4 STEPS TOWARDS A SAFE, SECURE, AND FUN RETIREMENT
Retirement planning is a multi-step process that evolves time to time. To ensure a comfortable, secure, and fun-filled retirement, you need to build the financial cushion that will fund all the important stages of your use-to retirement life.
Retirement planning starts with thinking about your retirement goals and the time you have to meet them. Then you need to consider the types of retirement accounts that can help you raise the corpus to fund your future.

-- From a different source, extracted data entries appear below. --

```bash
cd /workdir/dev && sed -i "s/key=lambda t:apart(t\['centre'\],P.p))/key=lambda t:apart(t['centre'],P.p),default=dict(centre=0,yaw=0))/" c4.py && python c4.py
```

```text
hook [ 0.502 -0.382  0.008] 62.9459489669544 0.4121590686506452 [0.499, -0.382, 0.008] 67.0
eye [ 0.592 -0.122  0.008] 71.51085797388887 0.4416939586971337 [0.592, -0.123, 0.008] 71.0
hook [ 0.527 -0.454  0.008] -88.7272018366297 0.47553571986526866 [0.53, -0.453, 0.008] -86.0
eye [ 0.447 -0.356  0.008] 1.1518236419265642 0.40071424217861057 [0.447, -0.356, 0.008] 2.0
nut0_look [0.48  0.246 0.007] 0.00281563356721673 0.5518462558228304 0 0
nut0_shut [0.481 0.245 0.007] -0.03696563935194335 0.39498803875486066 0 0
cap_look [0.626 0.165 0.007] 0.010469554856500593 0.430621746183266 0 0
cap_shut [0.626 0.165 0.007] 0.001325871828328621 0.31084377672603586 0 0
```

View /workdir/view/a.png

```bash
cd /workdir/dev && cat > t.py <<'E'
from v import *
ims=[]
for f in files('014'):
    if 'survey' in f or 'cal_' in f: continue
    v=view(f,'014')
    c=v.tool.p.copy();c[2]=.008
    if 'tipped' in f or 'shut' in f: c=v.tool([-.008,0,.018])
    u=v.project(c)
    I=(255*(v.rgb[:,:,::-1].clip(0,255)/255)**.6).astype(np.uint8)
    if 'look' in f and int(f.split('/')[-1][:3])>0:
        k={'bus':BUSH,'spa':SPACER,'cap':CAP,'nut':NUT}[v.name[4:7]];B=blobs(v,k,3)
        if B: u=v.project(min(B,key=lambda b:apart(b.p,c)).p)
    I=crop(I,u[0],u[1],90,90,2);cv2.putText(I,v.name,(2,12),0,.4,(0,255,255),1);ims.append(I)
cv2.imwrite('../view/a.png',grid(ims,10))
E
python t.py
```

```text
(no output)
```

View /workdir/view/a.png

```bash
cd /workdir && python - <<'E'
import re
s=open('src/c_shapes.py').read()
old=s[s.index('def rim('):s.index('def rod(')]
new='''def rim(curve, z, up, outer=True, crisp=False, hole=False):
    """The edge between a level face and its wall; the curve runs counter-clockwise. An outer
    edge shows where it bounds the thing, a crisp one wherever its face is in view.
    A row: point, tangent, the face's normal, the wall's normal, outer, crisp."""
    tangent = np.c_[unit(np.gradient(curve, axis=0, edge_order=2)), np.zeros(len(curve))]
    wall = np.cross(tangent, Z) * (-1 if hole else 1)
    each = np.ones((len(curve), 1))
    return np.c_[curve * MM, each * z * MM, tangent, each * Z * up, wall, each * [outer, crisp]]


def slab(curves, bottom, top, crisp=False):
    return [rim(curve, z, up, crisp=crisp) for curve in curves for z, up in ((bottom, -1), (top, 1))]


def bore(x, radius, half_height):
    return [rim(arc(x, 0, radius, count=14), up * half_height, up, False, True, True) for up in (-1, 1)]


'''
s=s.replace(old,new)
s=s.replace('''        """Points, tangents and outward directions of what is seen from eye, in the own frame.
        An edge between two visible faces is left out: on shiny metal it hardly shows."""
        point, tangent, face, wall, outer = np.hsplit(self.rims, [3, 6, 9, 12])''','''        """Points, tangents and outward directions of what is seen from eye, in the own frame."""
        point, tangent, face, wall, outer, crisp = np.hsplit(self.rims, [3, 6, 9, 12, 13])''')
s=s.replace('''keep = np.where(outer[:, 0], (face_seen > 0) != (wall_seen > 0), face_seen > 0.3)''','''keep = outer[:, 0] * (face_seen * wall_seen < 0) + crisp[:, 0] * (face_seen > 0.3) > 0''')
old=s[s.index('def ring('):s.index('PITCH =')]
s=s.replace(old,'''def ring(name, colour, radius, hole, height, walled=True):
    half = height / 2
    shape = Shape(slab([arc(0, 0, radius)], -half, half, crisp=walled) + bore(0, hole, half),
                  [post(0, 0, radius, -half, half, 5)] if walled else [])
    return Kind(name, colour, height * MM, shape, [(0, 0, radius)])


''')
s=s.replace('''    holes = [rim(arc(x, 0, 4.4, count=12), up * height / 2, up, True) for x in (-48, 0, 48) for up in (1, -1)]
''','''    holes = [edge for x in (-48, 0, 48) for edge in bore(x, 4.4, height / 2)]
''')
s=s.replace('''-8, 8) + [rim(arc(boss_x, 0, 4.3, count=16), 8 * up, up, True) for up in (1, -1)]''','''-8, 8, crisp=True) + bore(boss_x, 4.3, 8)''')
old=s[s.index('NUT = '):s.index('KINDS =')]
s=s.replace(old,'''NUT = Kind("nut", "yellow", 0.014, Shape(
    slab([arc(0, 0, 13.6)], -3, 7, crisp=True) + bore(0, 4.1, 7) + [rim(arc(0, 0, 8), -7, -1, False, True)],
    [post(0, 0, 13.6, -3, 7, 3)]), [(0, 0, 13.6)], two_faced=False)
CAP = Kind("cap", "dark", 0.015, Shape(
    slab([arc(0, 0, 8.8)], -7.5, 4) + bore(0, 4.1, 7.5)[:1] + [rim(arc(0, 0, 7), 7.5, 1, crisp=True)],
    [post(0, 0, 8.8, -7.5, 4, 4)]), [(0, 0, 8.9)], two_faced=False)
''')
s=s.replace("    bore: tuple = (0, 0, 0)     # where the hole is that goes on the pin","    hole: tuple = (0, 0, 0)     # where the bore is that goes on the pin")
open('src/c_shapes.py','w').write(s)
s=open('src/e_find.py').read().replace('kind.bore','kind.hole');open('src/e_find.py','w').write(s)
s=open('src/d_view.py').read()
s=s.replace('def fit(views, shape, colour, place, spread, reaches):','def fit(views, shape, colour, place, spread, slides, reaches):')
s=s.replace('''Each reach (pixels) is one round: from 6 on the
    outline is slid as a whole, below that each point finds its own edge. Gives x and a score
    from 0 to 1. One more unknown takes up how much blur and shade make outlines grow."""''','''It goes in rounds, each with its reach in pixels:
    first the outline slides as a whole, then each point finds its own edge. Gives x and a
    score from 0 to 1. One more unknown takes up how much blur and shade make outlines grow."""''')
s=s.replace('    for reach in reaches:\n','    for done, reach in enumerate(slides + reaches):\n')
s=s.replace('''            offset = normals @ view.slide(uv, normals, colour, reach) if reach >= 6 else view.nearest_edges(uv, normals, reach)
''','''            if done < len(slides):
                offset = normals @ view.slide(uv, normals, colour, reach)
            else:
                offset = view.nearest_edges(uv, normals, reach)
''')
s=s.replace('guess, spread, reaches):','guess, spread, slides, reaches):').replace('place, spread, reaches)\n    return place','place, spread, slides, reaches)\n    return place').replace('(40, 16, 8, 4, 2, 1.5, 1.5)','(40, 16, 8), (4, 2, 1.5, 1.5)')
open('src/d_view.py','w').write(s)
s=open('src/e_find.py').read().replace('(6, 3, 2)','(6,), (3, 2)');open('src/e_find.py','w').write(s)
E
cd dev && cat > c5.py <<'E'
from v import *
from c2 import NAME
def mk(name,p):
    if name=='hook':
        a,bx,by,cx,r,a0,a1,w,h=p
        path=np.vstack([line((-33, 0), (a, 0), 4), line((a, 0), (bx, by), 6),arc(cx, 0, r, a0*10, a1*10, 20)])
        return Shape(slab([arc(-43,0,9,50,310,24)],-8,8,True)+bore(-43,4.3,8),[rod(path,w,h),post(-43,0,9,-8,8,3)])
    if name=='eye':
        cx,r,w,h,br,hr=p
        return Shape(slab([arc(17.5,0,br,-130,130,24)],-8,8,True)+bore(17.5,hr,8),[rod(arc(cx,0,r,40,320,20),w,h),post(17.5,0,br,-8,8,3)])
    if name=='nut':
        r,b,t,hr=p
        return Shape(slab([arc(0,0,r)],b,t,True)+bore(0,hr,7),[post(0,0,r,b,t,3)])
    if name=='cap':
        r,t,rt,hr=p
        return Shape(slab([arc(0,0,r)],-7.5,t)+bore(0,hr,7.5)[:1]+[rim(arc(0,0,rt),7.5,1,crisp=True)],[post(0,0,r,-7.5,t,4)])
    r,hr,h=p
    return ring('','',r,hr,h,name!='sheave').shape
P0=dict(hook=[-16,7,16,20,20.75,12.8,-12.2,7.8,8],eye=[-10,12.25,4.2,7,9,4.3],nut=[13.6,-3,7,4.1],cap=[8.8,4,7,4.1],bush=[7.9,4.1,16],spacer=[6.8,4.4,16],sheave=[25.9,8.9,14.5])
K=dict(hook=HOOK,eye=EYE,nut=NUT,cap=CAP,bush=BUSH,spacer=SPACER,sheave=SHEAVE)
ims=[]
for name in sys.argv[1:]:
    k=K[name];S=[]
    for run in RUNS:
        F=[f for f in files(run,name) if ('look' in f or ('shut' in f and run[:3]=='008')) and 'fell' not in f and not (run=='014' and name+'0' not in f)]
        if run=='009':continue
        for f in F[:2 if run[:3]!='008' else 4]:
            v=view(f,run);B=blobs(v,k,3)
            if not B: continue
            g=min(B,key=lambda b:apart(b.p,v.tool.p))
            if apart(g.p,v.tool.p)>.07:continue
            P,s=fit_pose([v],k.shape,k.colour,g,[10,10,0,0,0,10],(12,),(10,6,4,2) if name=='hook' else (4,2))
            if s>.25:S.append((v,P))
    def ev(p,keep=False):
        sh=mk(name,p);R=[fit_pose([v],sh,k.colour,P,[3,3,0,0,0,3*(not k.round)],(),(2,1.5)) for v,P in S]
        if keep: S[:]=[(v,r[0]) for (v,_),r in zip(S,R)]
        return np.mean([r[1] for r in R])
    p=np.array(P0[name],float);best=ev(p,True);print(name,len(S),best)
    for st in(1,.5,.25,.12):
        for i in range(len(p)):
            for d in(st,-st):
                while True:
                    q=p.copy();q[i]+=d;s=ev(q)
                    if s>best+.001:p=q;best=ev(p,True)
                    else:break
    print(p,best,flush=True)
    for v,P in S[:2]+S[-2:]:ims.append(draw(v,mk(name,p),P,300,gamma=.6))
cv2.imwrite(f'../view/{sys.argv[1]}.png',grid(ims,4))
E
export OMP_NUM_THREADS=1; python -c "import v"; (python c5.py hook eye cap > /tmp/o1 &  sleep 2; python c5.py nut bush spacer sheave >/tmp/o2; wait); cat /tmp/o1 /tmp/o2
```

Last but not the least is taxes. If you’ve received tax benefits over the years for the money you’ve contributed towards your retirement savings, a significant tax bill awaits you as you start withdrawing those savings.
Let’s start by learning the four steps that you should take, no matter what is your age, to build a full-proof retirement plan.
#1 DEFINE YOUR TIME HORIZON
Your current age and expected retirement age are the two elements that create the initial foundation of an effective retirement strategy. The longer the time you have for the retirement, the lower the level of risk. The keyword here is “long-term” meaning at least over 10 years.
You should break up your retirement plan into optimal allocation strategy i.e. multiple components. Let’s say a parent wants to retire in three years, pay for a child’s higher education when he or she turns 18, and invest for his or her seed capital.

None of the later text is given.